WTC Oculus

The theme of my posts usually revolve around travel, exploration, and discovering places you may not know about. But when it comes to traveling, the means of travel itself is often overlooked and underappreciated. Some airports and train stations in this country are true works of art. For the next few weeks, I’ll be posting about the transportation hubs and train stations in our eastern bubble. In New York alone, there are so many masterfully designed stations with long, complicated histories. The first transportation hub I’ll be talking about is the Oculus, also known as the World Trade Center Transportation Hub.
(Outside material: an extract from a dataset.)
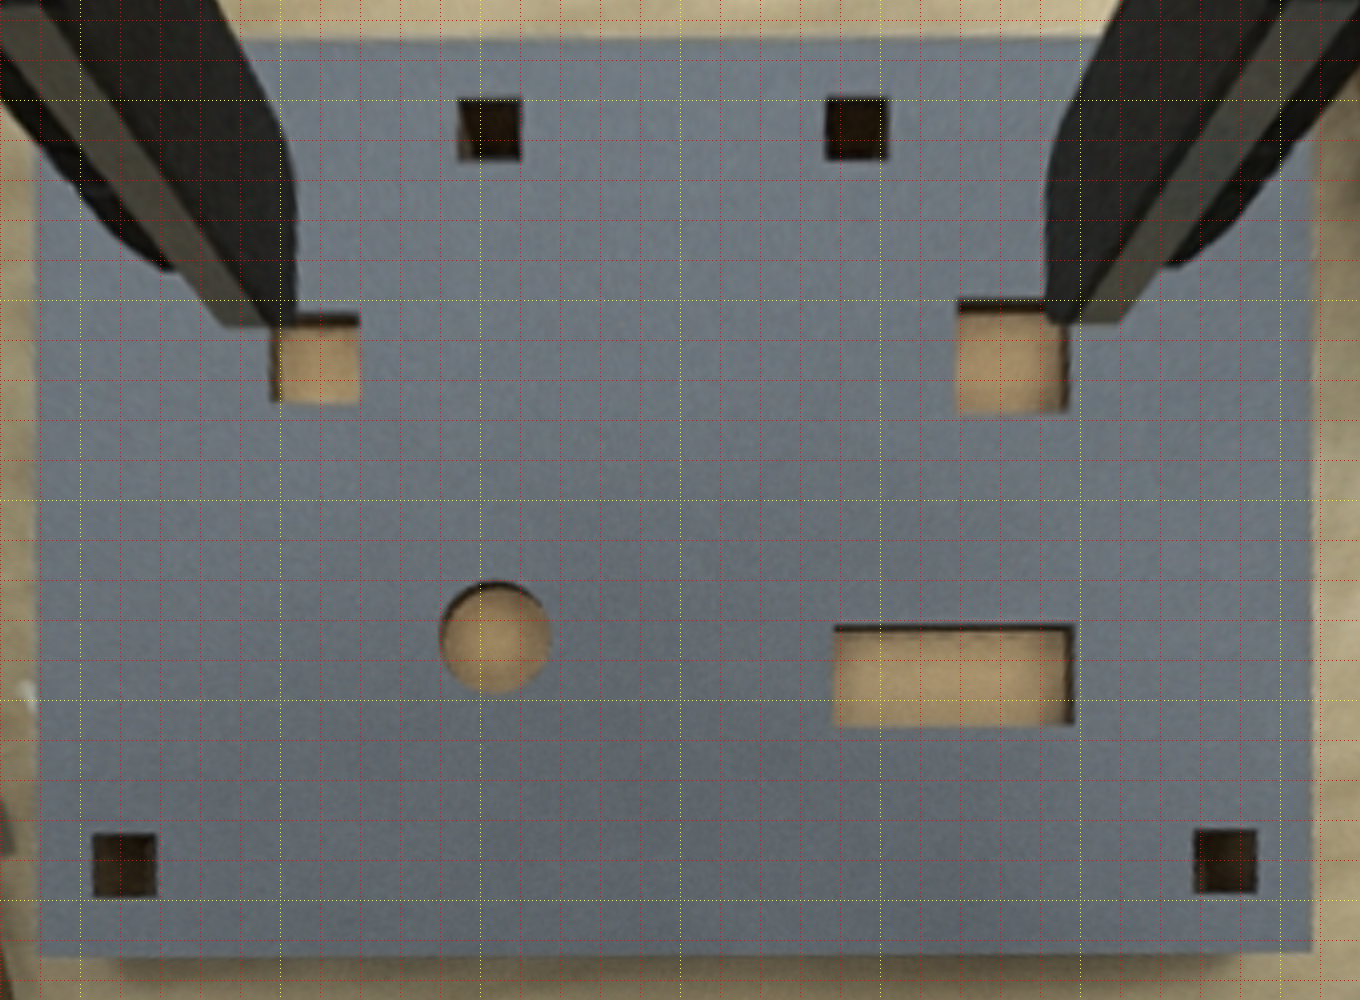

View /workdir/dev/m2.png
It’s a massive, oddly shaped structure with a brand new 21st century design (just opened to the public in 2016), but the station within has a long history of opening, closing and reopening. Luckily, this isn’t some boring history lecture. All you need to know is that it’s massive, it’s weird, it’s beautiful, there’s a mall inside of it, and you should totally go visit when you have a chance. It was designed by an architect named Santiago Caltrava, and he has being designing massive structures all around the world since the early 1980s. The Oculus is by far my favorite station, here are pictures of Santiago’s $4 billion project in downtown Manhattan.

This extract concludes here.